- Born: Mary Ellen Holloway Amos Ward 4 April 1884 Stoke Bruerne, England
- Died: 29 March 1972 (aged 87)
- Occupations: Nurse, midwife, amanuensis
- Years active: ?–1965 (retired)
- Known for: A significant figure in the history of the British canal system
- Notable work: Serving the boat people on the waterways

= Mary Ward (nurse) =

Mary Ellen Holloway Amos Ward, BEM (4 April 1884 – 29 March 1972) was an English nurse to the boat people on the waterways. She was a significant figure in the history of the British canal system.

==Biography==
Ward was born on 4 April 1884, the daughter of rope and twine manufacturer Thomas Amos and Sarah Ellen Hollowell. The family life centred on her birthplace of Stoke Bruerne, one of the major junctions of the English canals. She was never professionally qualified as a nurse, but she spent ten years travelling as what was then called a "nursing sister" in convents in Europe and the USA before returning home to nurse her sick father. This brought her into contact with the boat families again, many of whom she had known when she was growing up. "People think my boat people are dirty and crude and want to get rid of them, but they are wonderful, proud, wise people".

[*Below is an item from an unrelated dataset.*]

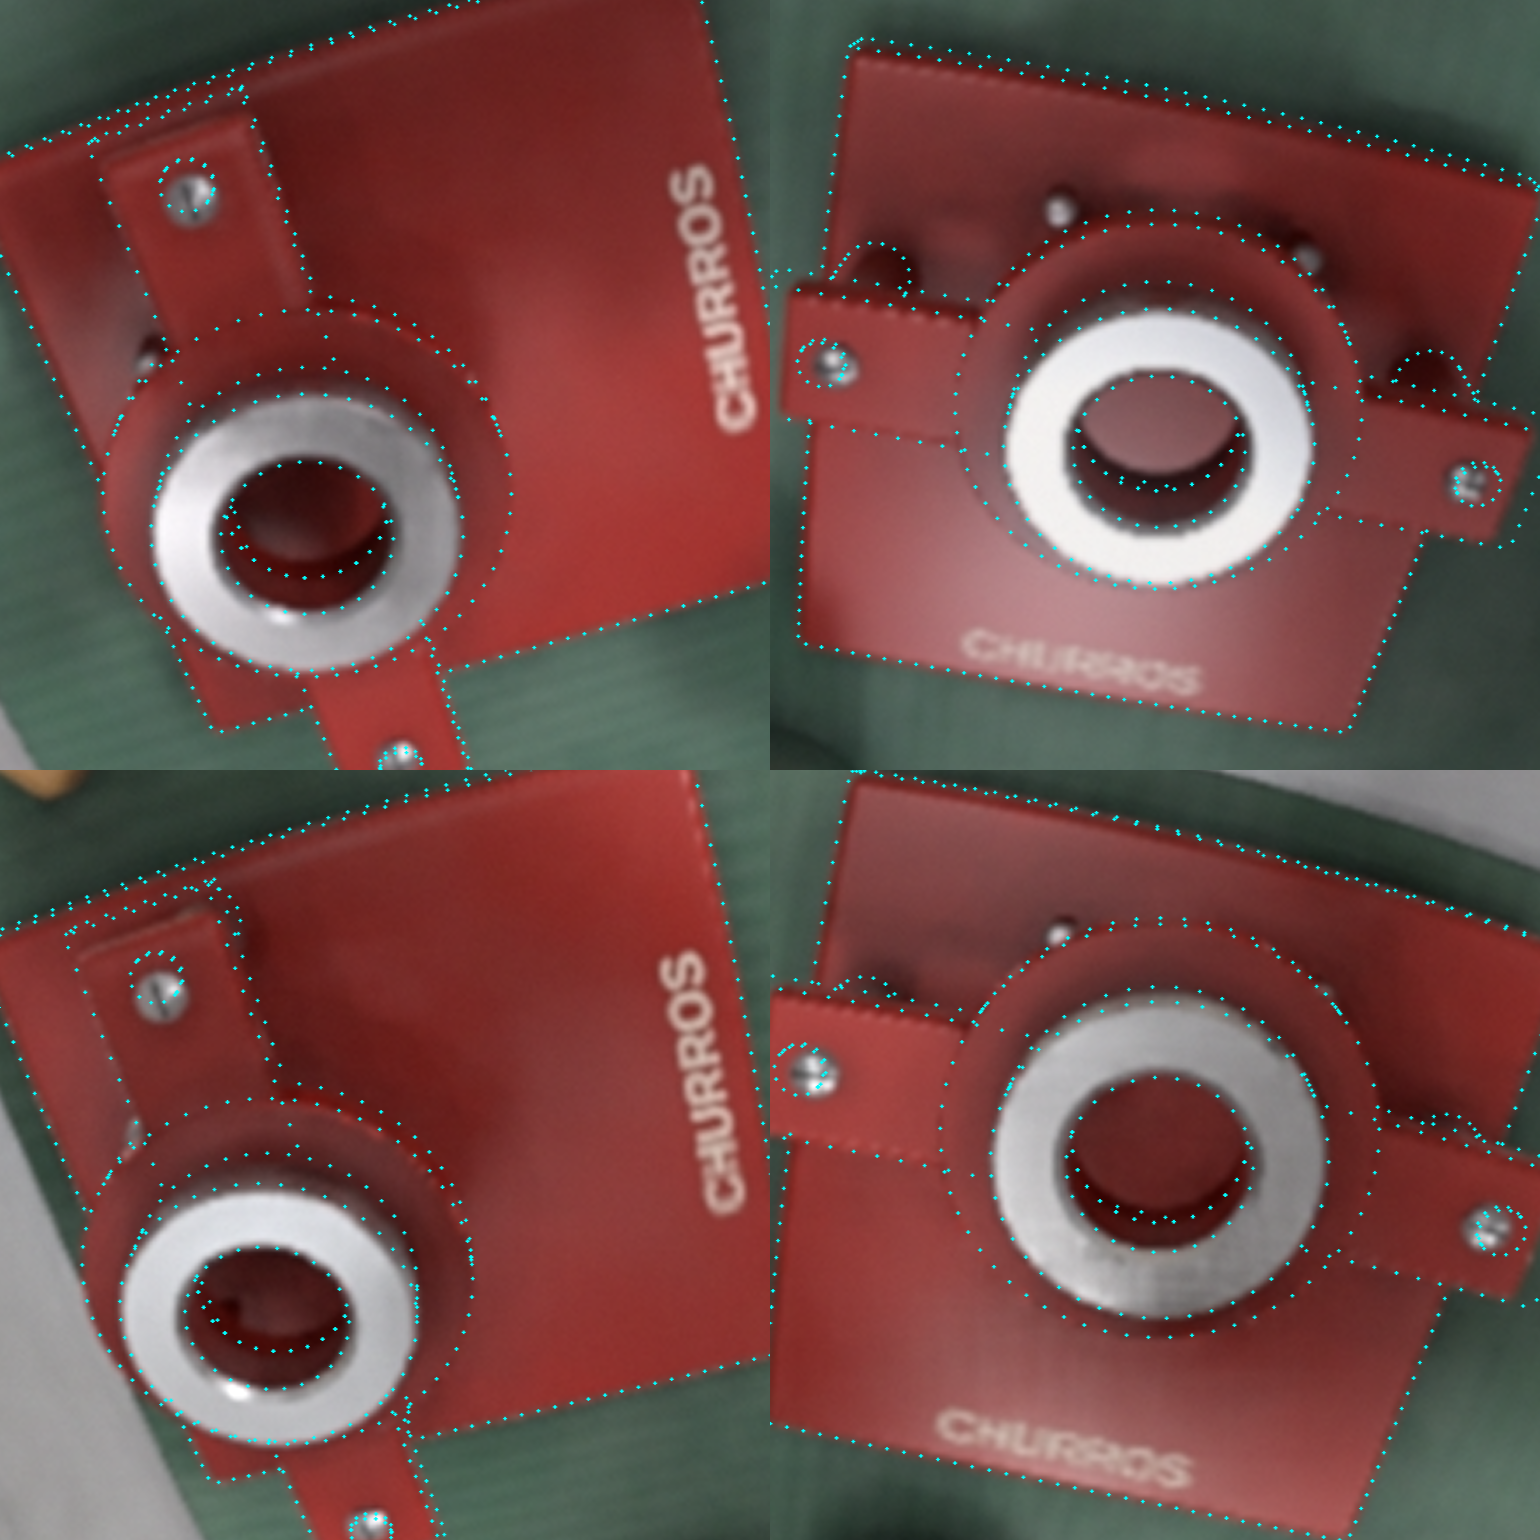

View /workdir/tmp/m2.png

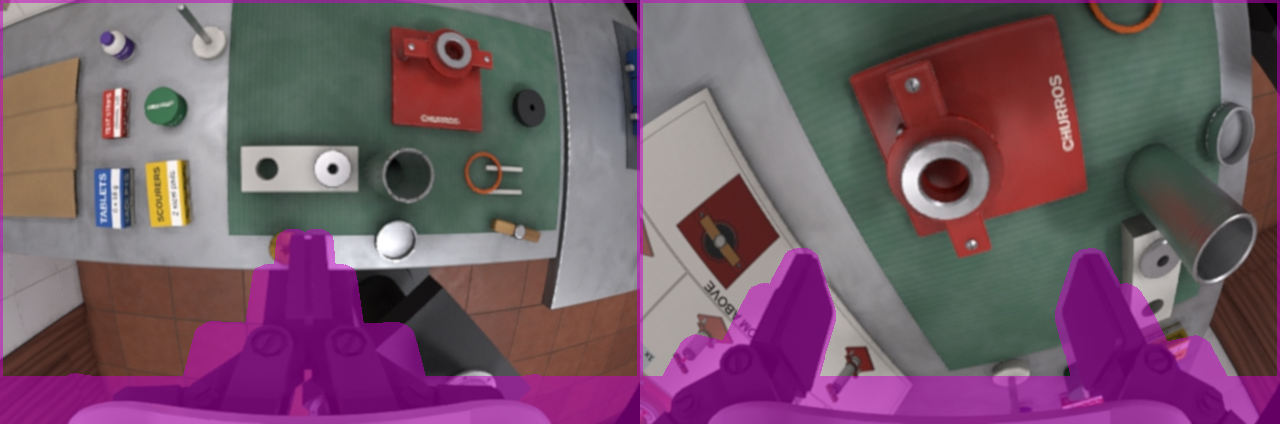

She married Charlie Ward and, as her father's health declined, he took over the running of the family business. When this moved to a shed (formerly occupied by the stonemason) by the side of Lock 15, it became her surgery from where she administered medicine and care to the boat people. At first this was in an unofficial capacity and until the late 1930s she financed it from her own pocket. At this point the canal companies (precursors to British Waterways and then the Canal & River Trust) began to recognise the importance of her work and she was appointed as a "consultant sister" to long-distance boatmen and families. Over several decades she acted as nurse, midwife, and even amanuensis to the mostly uneducated, illiterate boat people.

She retired in 1965. She died seven years later in 1972 and was buried in the Baptist churchyard in Roade.

==Recognition==
Ward was awarded the British Empire Medal in the 1951 New Year Honours. On 13 April 1959, she was the subject of the television programme This Is Your Life. Many of her friends from Stoke Bruerne attended the screening and a picture of this can still be seen hanging on the wall in the Boat Inn there. She was quoted as saying "You can't take me away from boat people. There isn't one of them wouldn't die for me, or one I wouldn't die for."

In 2013 the Canal Museum, run by the Canal & River Trust, hosted an exhibition on her life, sponsored by the University of Wolverhampton nursing faculty. The building from which she worked is now the Spice of Bruerne restaurant.